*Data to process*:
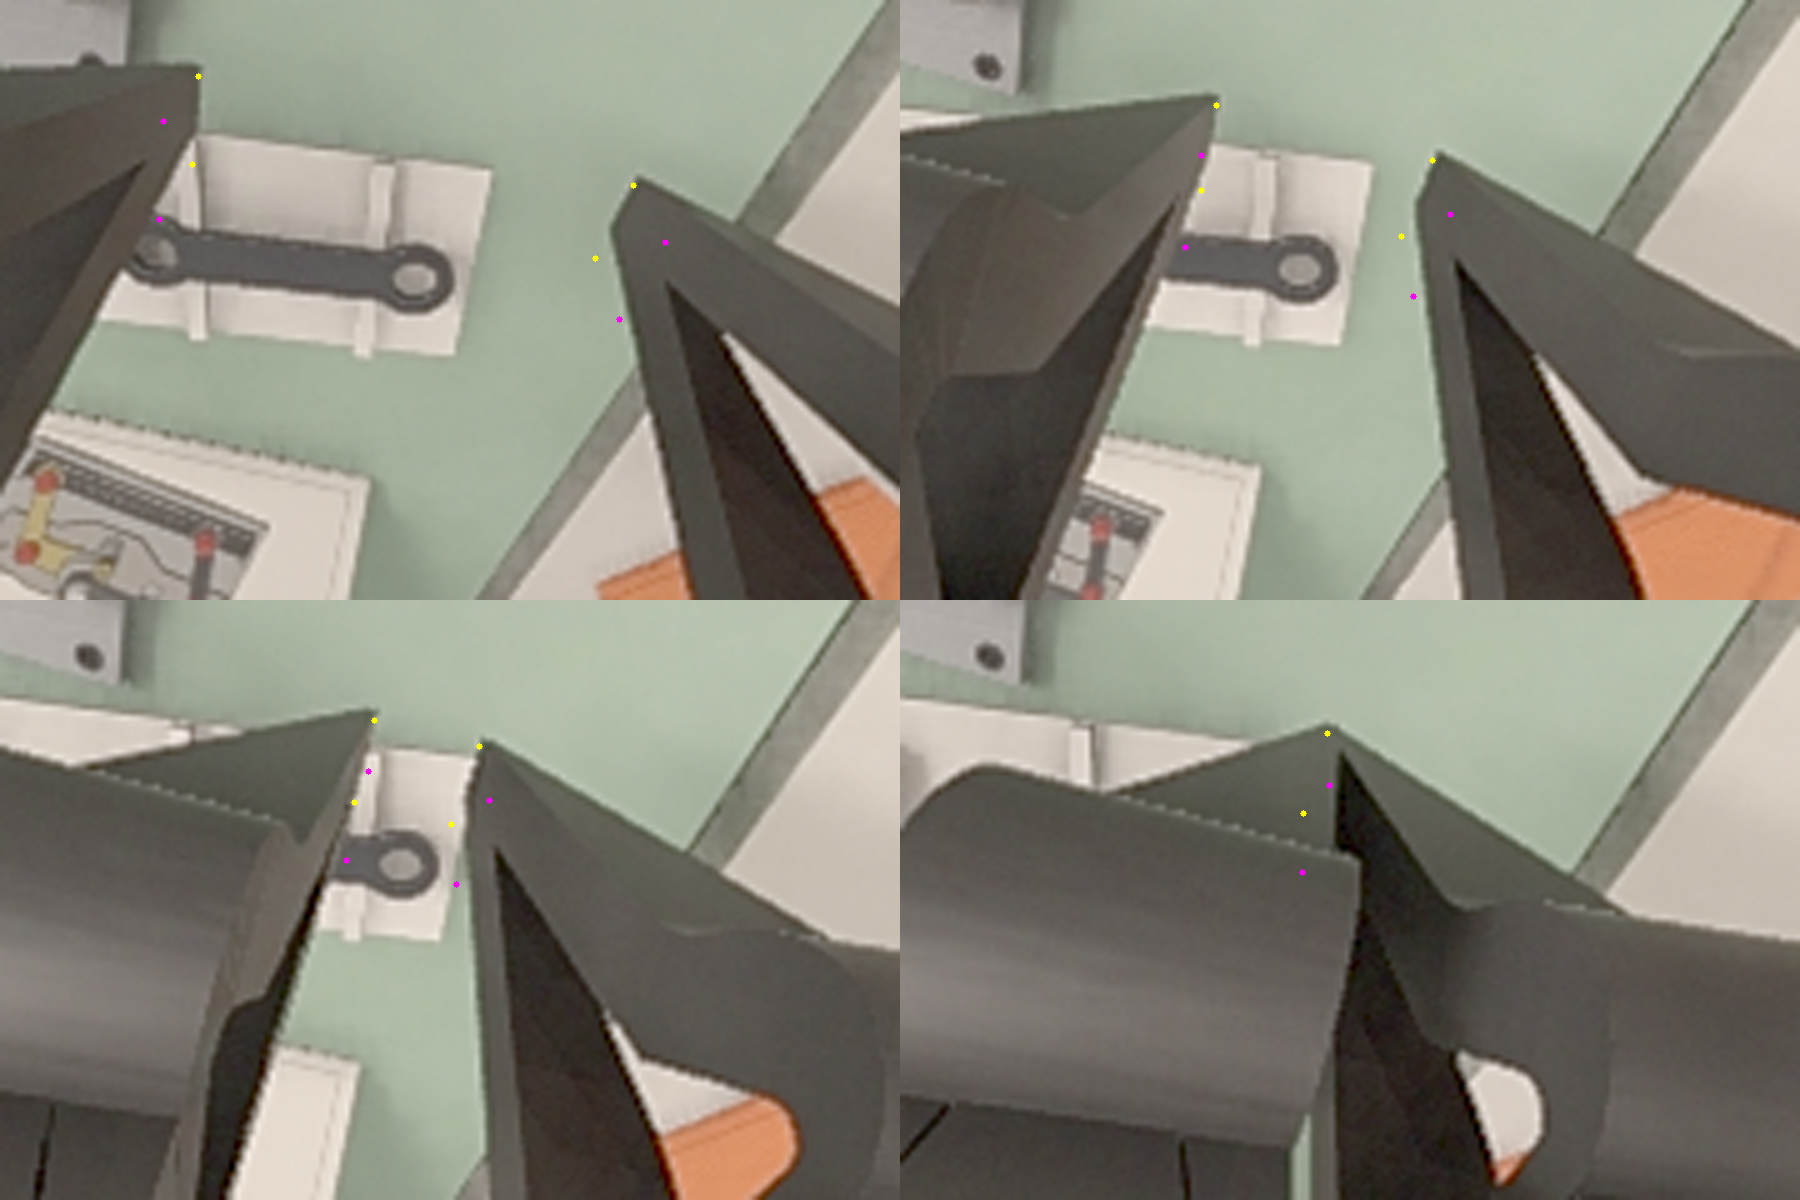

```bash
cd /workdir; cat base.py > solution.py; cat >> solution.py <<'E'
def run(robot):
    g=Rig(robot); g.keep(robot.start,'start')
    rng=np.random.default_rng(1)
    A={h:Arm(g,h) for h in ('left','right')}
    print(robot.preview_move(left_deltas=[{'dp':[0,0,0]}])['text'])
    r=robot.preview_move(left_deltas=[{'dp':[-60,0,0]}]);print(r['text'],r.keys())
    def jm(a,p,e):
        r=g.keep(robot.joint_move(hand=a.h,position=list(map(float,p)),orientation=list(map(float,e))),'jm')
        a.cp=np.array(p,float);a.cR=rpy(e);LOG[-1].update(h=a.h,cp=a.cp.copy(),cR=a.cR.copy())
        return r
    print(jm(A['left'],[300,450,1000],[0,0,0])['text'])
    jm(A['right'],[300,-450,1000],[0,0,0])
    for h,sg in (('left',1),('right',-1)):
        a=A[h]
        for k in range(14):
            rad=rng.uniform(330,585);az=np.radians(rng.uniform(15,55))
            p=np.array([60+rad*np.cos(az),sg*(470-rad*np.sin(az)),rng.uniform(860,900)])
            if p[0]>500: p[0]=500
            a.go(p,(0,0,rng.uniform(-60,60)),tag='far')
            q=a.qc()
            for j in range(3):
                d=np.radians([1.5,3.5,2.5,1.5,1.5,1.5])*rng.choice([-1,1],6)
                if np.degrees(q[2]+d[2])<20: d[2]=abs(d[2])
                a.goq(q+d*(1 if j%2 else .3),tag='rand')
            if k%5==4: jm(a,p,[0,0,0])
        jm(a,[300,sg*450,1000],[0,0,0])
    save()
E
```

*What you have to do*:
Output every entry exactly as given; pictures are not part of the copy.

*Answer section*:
```bash
cd /workdir; cat base.py > solution.py; cat >> solution.py <<'E'
def run(robot):
    g=Rig(robot); g.keep(robot.start,'start')
    rng=np.random.default_rng(1)
    A={h:Arm(g,h) for h in ('left','right')}
    print(robot.preview_move(left_deltas=[{'dp':[0,0,0]}])['text'])
    r=robot.preview_move(left_deltas=[{'dp':[-60,0,0]}]);print(r['text'],r.keys())
    def jm(a,p,e):
        r=g.keep(robot.joint_move(hand=a.h,position=list(map(float,p)),orientation=list(map(float,e))),'jm')
        a.cp=np.array(p,float);a.cR=rpy(e);LOG[-1].update(h=a.h,cp=a.cp.copy(),cR=a.cR.copy())
        return r
    print(jm(A['left'],[300,450,1000],[0,0,0])['text'])
    jm(A['right'],[300,-450,1000],[0,0,0])
    for h,sg in (('left',1),('right',-1)):
        a=A[h]
        for k in range(14):
            rad=rng.uniform(330,585);az=np.radians(rng.uniform(15,55))
            p=np.array([60+rad*np.cos(az),sg*(470-rad*np.sin(az)),rng.uniform(860,900)])
            if p[0]>500: p[0]=500
            a.go(p,(0,0,rng.uniform(-60,60)),tag='far')
            q=a.qc()
            for j in range(3):
                d=np.radians([1.5,3.5,2.5,1.5,1.5,1.5])*rng.choice([-1,1],6)
                if np.degrees(q[2]+d[2])<20: d[2]=abs(d[2])
                a.goq(q+d*(1 if j%2 else .3),tag='rand')
            if k%5==4: jm(a,p,[0,0,0])
        jm(a,[300,sg*450,1000],[0,0,0])
    save()
E
```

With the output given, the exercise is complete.